I’m not talking about boosting people’s self esteem. It’s not about making people feel good. I truly believe that people live up or down to other’s expectations of them. This applies in all kinds of relationships. When teaching, I do my best to present my students with their potential as I see it in my mind’s eye. I praise liberally, but try to critique honestly. When talking to my own children, I find it more effective to praise their efforts than criticize their failures. Does this mean I never correct them? Of course not. Anyone who knows me or has seen me interact with my kids has probably seen my ‘mom face’ or heard the absolute authority in my voice when something is considered non-negotiable. But overall, I find affirmation of the good more powerful than fear of the bad. I want my children to obey out of love for me, not fear of me. I want my students to practice because I have inspired them and instilled a drive to succeed, not because they are afraid I will be angry if they don’t. It’s so important to acknowledge and encourage their efforts, because this motivates further effort.

I view my marriage and friendships this way too. Another fully formed adult is not going to change because you nag or criticize them.
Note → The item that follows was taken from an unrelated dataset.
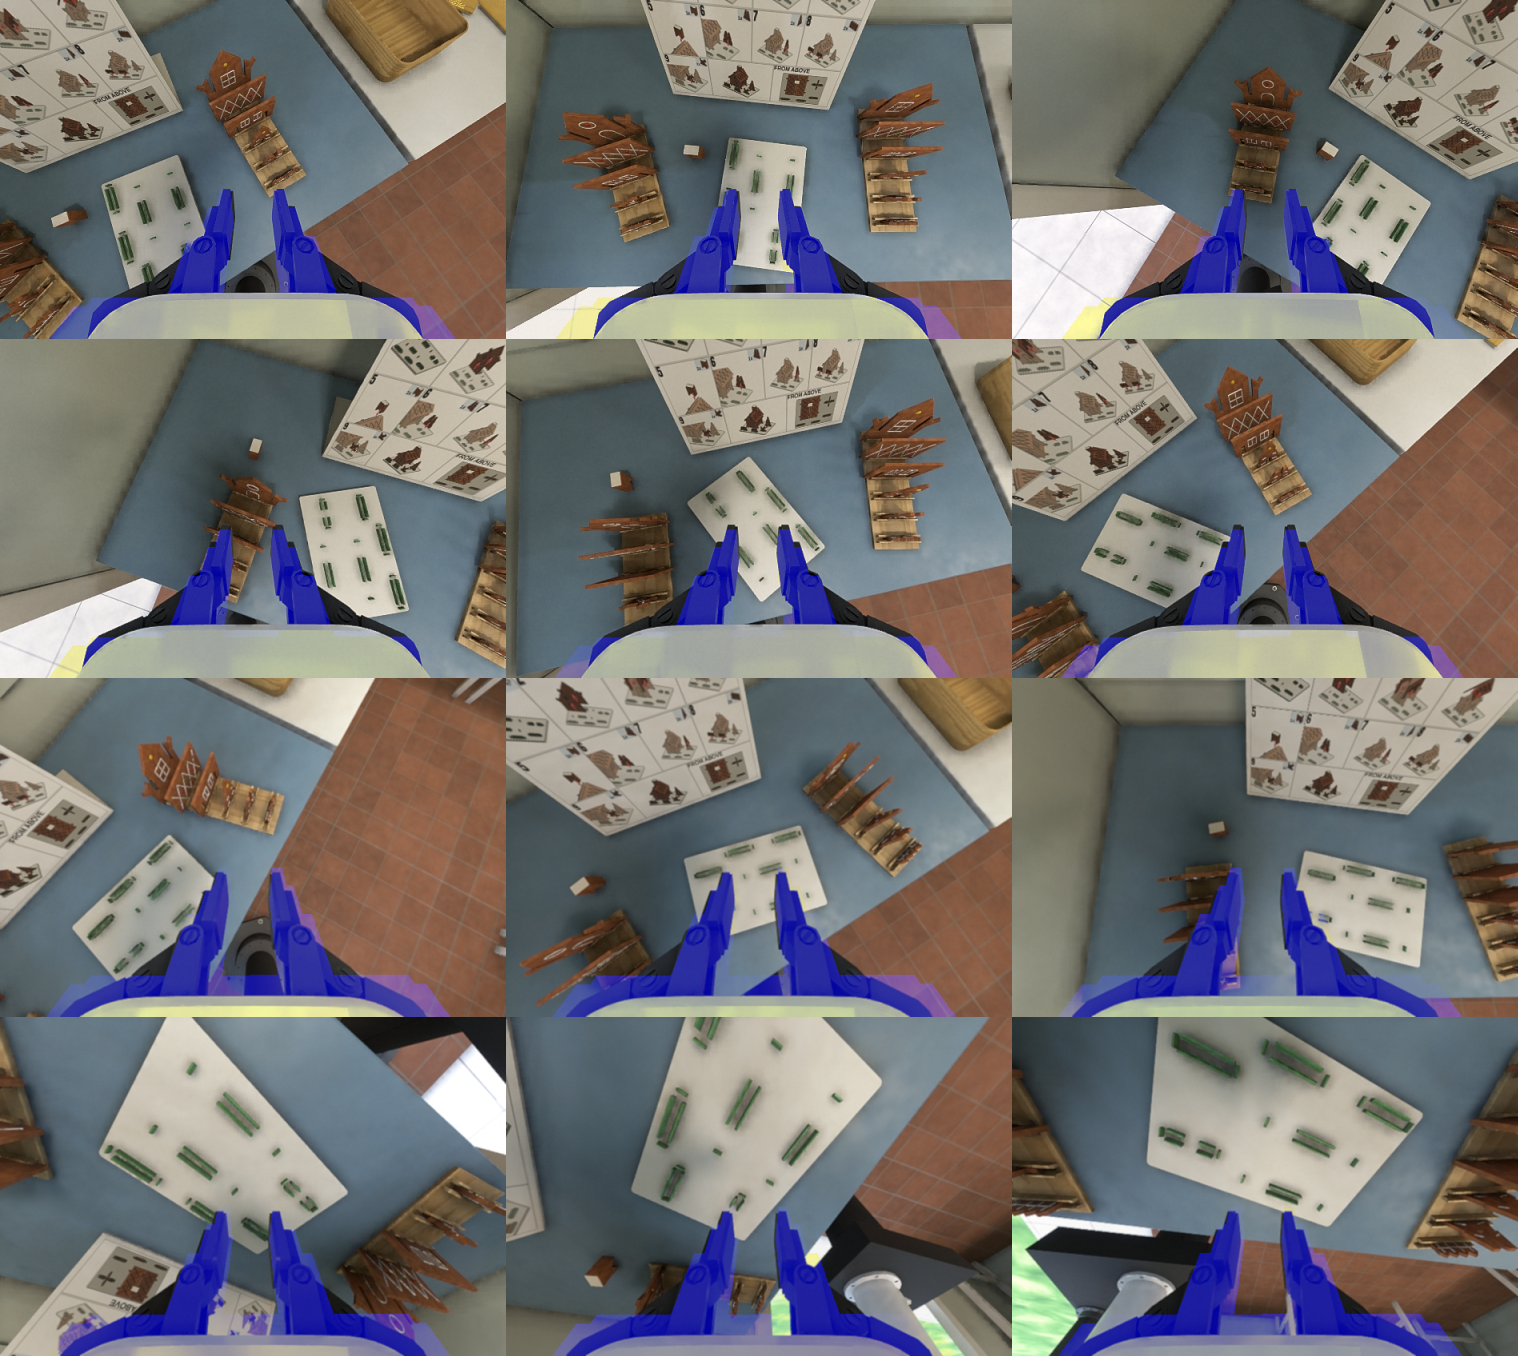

But don’t we all respond to positive reinforcement? If someone entrusts a task to me, because they believe in me, then I am going to do my utmost to carry out that task and not let them down. If, in assigning me the task, they express doubt in my ability to handle the task, suddenly seeds of doubt are sown in my own consciousness. Perhaps I am not up to it. Maybe I don’t have the necessary skill. Sometimes believing in someone else, means letting go of your own expectations. My husband is a terrific dad. But we don’t parent in the same way. When I leave the kids with him for a day, I can’t expect the same schedules to be followed, the same kinds of activities or the same food choices. Well, I can, but that would lead to frustration for everyone, because it means me micro-managing, him feeling belittled and the kids not getting to enjoy the kind of fun they have with dad when mom isn’t around. But if I just let him do his thing, his way, it works. When I leave the house, I am fully confident he can handle everything (which is a lot of confidence, when you have 4 kids!). Sure, when I come home, things may not be tidy, there may be banana in the baby’s hair, bath toys all over the house and delighted screaming coming from the epic computer game battle all the boys (big and little) are engaged in, but the kids are safe, happy and got to spend much needed time with their dad. But when my husband does do something that goes above and beyond (like washing dishes while staying home with the kids or something awesome like that), you better believe I am going to let him know I appreciate that. Boiled down. I try not to criticize the bad, but boy will I compliment the good.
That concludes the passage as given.